The link between the world and the individual should be either of the nature of the object or of the subject. The objective universe is seen to be material, and if this is taken to be the nature of the relation between the world and the individual, it would be another name for another part of the universe. In other words, there would be no such thing as relation. And, at the same time, the zeal with which one identifies the universe with the experiencing consciousness should not lead one to subjective idealism; for the defects of this view have been pointed out. Somehow, we are made to feel that this relation should be conscious, and yet it cannot be identical with the subjective consciousness. The relation between two things cannot be any of these two things. It must be a third thing. Otherwise there would be no perception of difference.
Difference is a third category, and there cannot be knowledge of this difference without an underlying unity between the knower and the known. Absolutely unrelated things cannot become correlatives of each other. The higher synthesis which is in consciousness should therefore be transcending the empirical distinction between the subject and the object. The world and the individual should be included in this higher consciousness, and yet, none of these should lose their intrinsic worth in it. If we are able to establish this universal conscious relation between the world and the individual, we have established the existence of God. God is the necessary postulate which alone can explain the true nature of the various phenomena of the universe.

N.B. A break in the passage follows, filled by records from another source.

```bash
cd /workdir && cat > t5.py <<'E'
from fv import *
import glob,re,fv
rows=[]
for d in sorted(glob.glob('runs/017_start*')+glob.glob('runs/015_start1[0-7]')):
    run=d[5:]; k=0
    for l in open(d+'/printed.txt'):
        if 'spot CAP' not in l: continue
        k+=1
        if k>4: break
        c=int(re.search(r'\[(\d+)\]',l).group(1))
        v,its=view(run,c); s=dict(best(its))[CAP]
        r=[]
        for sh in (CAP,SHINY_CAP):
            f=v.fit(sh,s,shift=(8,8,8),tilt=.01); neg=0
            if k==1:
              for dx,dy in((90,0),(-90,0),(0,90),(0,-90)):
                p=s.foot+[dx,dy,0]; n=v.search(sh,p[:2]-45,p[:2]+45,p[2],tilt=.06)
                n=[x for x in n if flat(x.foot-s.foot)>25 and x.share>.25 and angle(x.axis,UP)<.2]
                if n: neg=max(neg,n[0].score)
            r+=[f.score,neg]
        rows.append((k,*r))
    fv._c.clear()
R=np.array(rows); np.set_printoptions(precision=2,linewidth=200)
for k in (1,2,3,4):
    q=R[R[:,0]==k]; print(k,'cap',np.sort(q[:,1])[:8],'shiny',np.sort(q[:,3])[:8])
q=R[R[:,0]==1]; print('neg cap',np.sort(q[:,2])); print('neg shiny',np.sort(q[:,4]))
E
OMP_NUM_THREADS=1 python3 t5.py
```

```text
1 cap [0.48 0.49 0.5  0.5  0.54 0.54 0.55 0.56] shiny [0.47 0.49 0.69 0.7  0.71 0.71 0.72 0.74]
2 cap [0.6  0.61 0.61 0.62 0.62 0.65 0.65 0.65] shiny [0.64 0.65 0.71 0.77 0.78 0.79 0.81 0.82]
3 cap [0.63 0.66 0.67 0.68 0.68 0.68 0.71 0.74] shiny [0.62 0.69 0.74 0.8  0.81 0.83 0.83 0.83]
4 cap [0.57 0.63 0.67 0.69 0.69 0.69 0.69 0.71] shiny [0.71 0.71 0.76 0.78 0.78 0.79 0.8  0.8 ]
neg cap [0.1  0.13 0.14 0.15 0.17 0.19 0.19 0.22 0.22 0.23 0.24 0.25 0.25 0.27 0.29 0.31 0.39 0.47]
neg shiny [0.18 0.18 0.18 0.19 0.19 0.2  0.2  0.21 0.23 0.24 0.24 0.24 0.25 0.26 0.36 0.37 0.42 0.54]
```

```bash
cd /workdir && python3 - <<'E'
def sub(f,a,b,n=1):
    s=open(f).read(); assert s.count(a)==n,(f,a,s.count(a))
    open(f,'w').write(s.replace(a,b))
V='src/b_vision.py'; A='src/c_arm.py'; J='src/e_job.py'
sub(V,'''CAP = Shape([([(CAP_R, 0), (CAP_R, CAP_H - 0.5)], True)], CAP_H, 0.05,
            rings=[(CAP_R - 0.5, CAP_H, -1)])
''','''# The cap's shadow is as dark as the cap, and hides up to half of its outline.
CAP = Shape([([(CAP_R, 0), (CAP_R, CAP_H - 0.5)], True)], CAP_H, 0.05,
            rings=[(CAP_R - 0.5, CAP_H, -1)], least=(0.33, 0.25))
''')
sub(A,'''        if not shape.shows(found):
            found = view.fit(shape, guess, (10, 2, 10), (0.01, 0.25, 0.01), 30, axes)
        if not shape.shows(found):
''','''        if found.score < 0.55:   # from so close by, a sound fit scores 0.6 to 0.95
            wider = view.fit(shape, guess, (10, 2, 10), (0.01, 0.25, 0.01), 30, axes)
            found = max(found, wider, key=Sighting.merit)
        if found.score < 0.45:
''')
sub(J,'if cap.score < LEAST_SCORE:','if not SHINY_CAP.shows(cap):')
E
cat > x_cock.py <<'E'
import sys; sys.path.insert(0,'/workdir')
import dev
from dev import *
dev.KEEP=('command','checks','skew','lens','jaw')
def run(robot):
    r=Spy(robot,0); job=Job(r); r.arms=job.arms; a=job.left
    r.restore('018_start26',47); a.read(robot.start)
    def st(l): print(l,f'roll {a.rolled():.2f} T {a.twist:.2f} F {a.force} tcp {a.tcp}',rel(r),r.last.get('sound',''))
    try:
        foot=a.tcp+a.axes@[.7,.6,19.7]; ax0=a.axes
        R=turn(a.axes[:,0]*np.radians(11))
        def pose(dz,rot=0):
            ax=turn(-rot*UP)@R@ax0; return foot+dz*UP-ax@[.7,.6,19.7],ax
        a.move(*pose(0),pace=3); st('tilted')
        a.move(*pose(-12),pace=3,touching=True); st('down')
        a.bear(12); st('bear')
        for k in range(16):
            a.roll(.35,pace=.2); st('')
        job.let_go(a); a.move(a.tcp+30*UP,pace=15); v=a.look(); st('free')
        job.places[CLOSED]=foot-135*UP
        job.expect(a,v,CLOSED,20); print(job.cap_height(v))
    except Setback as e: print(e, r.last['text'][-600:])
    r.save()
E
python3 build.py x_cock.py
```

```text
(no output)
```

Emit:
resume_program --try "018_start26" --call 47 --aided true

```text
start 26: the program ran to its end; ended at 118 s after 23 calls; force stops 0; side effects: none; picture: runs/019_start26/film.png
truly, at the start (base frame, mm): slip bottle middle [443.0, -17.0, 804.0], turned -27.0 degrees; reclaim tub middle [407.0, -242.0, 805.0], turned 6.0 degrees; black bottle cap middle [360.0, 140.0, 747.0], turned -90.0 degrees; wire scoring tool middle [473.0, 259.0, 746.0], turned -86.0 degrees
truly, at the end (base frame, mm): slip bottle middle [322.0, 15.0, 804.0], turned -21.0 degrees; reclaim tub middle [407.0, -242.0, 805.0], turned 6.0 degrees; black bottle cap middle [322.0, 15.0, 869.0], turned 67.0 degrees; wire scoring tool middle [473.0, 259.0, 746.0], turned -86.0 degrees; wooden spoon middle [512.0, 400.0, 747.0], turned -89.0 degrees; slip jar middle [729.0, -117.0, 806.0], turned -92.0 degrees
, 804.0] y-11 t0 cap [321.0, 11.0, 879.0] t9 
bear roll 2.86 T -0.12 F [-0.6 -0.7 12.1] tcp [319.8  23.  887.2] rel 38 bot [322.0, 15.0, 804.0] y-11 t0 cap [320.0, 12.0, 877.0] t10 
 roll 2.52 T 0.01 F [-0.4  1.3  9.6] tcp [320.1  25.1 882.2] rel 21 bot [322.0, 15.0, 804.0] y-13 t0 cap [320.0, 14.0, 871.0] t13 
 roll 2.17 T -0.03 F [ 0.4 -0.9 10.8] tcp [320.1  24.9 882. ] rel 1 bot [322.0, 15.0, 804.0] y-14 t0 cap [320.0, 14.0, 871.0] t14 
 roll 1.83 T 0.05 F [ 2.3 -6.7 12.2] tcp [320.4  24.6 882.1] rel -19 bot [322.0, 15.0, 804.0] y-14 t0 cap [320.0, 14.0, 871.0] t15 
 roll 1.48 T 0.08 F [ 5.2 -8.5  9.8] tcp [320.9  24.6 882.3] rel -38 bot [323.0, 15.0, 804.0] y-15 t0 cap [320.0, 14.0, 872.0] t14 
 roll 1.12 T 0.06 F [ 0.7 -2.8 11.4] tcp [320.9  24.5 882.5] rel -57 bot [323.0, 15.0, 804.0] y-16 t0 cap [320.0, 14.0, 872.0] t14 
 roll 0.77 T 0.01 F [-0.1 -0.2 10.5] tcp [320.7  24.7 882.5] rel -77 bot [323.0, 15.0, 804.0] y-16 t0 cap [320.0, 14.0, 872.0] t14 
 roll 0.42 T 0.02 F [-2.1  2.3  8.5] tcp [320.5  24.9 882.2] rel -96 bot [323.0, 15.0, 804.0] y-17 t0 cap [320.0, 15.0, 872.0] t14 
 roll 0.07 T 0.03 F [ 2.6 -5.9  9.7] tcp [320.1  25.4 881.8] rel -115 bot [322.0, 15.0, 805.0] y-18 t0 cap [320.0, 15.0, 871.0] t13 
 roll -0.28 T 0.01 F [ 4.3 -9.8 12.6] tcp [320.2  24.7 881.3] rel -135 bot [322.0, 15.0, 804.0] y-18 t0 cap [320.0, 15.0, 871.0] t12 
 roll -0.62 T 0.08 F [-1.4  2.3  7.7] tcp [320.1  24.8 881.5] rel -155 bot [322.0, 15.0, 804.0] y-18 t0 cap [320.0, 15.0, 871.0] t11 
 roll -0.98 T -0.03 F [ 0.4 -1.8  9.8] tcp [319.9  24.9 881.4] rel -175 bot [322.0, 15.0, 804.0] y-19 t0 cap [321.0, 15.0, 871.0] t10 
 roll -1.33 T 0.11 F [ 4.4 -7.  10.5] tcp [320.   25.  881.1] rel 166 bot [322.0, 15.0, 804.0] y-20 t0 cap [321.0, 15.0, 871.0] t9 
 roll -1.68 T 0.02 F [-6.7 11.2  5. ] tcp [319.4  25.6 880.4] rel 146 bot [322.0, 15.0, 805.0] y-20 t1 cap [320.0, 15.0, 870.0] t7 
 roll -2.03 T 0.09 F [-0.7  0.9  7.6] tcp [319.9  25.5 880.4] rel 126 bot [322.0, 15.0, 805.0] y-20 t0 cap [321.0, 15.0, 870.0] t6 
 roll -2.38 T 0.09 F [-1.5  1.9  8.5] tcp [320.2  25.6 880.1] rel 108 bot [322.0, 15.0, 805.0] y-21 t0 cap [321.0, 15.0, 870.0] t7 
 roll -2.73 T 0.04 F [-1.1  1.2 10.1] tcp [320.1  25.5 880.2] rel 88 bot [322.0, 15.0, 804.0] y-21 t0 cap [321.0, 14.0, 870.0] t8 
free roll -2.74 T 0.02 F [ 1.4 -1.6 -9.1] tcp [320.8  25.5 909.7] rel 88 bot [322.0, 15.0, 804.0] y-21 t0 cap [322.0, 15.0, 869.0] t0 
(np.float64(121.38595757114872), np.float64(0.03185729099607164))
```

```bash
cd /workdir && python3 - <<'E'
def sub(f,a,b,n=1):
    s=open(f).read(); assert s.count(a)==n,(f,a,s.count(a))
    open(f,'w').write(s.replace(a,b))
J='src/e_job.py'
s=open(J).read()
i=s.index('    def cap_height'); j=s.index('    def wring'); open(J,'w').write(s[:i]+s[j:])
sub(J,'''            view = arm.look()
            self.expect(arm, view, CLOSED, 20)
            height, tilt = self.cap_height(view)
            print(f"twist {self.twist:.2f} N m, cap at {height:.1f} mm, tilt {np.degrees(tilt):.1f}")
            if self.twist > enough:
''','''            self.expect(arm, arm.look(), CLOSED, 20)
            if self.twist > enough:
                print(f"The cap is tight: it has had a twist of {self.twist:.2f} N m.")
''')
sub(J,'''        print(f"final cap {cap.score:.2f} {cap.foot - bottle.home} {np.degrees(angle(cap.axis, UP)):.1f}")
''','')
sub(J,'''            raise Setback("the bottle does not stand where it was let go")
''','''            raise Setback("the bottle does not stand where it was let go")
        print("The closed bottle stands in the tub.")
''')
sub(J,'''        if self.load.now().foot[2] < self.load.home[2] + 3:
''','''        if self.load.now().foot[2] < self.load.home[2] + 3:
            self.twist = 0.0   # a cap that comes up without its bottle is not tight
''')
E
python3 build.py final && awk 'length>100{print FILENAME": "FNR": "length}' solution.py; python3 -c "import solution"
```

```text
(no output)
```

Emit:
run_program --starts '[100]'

The order, the system, the regularity and harmony of the universe cannot find an adequate explanation without the admission of this all-comprehending Being, which we term God. It does not matter by what name we refer to it, but it has to be admitted in order that we may be consistent in our explanation of the consistency that is in the universe. Our deepest reality is an irrefutable consciousness, and it asserts itself in every one of our endeavours to give an account of experience, subjective or objective. Without consciousness, there can neither be a universe nor an individual. Nothing can be, if consciousness is not to be. All value and existence come to a nought when consciousness is abolished from the field of experience. Supreme Intelligence or Consciousness has to be equated with the Sovereign of the Universe-God.